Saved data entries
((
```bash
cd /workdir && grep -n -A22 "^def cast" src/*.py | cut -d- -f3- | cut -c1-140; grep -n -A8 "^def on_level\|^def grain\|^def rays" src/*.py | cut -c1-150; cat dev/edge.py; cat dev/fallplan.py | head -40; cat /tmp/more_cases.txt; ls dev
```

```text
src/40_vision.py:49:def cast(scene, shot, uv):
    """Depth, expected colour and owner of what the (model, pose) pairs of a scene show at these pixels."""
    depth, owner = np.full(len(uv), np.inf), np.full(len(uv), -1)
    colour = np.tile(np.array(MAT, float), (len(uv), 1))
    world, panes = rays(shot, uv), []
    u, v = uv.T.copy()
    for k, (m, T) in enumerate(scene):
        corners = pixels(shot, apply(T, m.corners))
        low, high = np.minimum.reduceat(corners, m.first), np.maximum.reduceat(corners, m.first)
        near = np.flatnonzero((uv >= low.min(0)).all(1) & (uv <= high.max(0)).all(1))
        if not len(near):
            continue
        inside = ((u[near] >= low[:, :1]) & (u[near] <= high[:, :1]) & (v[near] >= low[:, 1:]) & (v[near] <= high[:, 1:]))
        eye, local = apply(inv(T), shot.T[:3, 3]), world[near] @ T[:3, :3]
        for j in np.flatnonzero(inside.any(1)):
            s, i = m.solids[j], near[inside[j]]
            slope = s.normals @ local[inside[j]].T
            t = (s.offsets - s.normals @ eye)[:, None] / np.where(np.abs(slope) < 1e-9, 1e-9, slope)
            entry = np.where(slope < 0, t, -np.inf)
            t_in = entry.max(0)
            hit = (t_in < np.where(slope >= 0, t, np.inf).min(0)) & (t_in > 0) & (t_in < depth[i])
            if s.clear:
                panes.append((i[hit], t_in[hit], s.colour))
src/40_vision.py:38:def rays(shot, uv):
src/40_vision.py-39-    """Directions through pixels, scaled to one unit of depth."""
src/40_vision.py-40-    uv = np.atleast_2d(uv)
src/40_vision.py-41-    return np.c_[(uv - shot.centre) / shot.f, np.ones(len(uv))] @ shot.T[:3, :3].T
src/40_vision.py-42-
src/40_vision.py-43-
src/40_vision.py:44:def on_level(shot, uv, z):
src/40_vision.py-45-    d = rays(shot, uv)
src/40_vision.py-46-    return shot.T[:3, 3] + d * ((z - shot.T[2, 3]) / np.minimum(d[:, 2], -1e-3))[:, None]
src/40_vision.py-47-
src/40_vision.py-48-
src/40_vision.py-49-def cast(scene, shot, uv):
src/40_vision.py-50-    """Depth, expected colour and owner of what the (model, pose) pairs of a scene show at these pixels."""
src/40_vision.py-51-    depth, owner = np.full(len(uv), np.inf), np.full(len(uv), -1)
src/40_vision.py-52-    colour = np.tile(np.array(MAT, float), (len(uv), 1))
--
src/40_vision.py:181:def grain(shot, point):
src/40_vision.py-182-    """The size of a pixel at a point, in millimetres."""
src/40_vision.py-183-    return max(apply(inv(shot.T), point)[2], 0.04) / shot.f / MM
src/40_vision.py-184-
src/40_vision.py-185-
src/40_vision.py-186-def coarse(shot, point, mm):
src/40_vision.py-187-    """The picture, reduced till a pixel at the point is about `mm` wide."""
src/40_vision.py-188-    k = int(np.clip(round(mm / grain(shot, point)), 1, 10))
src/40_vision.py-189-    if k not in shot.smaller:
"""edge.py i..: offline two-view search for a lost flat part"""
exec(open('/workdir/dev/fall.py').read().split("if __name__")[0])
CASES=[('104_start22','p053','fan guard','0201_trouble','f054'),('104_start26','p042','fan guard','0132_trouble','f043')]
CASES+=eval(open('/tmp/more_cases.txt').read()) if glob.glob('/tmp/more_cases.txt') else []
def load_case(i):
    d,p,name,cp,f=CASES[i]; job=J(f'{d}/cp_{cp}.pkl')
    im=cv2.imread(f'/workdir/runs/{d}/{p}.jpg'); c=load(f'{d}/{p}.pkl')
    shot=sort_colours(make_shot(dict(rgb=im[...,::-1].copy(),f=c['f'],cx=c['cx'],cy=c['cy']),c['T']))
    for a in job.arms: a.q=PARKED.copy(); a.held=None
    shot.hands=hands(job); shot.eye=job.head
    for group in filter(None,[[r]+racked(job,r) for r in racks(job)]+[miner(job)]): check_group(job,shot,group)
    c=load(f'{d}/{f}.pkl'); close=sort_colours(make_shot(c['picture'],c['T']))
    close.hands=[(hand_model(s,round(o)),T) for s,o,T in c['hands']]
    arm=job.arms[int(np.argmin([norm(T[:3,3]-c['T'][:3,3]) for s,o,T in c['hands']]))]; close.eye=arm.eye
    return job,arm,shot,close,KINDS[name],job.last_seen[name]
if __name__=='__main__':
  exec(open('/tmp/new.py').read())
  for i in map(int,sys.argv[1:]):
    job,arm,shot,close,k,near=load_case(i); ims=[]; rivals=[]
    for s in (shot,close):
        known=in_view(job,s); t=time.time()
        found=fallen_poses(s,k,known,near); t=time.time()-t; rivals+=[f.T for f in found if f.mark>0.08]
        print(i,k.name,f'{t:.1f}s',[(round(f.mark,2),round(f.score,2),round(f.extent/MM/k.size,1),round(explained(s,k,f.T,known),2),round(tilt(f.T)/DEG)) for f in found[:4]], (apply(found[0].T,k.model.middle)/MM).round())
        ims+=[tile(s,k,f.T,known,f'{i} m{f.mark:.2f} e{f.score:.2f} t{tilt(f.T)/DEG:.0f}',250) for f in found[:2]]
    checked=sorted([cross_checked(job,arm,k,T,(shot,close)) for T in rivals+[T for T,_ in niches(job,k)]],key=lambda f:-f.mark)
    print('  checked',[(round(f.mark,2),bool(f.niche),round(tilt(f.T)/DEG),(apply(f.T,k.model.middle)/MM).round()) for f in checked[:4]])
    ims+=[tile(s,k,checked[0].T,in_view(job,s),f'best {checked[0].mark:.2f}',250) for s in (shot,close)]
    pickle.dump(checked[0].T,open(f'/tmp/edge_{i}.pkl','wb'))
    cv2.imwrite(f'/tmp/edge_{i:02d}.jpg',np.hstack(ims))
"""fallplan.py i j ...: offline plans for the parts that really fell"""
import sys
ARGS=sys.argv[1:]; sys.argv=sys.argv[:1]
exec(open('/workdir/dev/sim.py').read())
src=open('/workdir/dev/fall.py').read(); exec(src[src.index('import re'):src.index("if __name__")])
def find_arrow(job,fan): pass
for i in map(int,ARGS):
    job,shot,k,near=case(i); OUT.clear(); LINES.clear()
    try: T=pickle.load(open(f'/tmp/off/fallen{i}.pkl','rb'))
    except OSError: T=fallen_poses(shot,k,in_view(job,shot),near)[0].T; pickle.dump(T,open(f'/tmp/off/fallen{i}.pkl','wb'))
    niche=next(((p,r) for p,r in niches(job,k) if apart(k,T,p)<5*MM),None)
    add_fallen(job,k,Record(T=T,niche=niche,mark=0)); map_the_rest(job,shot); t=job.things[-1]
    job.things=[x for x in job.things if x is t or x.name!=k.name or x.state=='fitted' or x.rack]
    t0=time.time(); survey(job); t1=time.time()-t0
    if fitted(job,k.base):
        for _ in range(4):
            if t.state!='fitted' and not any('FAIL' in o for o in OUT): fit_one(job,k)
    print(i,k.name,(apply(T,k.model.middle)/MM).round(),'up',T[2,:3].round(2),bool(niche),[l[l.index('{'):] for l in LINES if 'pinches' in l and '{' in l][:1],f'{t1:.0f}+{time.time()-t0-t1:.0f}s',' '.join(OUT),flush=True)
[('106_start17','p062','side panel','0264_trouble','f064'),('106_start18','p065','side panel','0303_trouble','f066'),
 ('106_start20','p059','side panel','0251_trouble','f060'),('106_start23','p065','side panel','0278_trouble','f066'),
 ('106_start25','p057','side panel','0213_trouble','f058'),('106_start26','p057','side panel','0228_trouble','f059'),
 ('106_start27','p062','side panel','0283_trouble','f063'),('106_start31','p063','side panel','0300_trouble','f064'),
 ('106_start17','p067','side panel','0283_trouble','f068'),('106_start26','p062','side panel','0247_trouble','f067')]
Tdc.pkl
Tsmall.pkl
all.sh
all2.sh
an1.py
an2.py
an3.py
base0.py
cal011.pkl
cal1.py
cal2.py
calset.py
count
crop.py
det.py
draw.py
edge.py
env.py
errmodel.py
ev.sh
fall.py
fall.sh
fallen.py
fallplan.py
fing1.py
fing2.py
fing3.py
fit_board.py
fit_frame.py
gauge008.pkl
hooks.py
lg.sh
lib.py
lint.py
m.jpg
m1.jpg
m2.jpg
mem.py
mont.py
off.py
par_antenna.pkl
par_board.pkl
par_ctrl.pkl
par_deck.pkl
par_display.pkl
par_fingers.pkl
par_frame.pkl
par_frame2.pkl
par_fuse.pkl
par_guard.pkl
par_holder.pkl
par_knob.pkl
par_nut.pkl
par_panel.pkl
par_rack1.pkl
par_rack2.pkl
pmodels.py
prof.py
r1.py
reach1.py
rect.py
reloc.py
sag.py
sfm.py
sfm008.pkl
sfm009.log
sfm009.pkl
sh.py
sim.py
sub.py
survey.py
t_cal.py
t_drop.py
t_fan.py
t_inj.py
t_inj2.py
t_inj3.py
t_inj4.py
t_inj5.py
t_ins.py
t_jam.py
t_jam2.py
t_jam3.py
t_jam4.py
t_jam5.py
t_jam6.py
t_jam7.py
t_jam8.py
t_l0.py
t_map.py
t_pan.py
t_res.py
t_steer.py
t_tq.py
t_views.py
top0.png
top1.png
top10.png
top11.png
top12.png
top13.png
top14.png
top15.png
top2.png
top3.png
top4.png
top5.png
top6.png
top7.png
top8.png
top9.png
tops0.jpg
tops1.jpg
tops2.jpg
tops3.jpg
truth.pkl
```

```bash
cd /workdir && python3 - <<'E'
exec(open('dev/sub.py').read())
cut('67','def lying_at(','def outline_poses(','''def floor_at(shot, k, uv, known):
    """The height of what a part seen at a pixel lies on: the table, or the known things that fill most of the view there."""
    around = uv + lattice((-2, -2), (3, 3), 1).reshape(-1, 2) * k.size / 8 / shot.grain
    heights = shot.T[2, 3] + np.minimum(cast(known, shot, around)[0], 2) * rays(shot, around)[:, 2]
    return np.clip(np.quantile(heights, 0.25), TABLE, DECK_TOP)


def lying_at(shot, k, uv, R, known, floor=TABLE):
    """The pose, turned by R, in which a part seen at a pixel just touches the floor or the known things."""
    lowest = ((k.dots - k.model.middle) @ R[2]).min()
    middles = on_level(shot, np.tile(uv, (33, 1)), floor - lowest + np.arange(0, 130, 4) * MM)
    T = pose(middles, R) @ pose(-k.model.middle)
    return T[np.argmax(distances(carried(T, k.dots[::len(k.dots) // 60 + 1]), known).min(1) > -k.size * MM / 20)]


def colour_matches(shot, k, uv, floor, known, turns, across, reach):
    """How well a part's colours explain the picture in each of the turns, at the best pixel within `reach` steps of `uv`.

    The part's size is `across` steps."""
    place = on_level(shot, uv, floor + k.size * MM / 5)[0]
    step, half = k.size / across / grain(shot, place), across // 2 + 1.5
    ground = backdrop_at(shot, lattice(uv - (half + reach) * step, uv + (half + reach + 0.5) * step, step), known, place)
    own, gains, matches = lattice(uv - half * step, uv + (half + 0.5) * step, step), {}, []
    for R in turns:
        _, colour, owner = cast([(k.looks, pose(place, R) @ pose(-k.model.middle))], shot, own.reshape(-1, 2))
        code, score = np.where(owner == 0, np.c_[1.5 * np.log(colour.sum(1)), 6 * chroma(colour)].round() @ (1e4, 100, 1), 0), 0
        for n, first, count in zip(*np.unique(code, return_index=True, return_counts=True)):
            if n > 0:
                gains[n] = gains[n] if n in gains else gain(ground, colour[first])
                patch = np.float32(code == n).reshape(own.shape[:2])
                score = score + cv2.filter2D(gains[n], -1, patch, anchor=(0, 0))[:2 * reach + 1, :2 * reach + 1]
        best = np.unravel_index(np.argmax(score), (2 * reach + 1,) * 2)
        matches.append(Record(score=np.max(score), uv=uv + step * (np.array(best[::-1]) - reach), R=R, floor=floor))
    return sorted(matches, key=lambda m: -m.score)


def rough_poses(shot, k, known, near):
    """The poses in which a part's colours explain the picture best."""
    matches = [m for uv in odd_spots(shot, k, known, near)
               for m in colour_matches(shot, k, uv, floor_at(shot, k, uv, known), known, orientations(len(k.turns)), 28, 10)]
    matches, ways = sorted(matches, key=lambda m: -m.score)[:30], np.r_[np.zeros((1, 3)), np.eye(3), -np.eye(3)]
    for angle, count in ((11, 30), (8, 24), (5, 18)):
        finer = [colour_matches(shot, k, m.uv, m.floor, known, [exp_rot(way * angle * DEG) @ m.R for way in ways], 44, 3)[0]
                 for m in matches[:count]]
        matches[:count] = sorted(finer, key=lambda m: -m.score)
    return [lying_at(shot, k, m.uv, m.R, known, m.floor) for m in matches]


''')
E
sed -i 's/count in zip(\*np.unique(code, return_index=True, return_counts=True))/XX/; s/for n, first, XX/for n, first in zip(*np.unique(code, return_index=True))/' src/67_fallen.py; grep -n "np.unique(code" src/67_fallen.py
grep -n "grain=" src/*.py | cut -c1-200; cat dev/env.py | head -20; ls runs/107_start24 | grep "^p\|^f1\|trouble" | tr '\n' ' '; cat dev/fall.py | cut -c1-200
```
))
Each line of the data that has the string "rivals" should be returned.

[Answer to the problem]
    job,arm,shot,close,k,near=load_case(i); ims=[]; rivals=[]
        found=fallen_poses(s,k,known,near); t=time.time()-t; rivals+=[f.T for f in found if f.mark>0.08]
    checked=sorted([cross_checked(job,arm,k,T,(shot,close)) for T in rivals+[T for T,_ in niches(job,k)]],key=lambda f:-f.mark)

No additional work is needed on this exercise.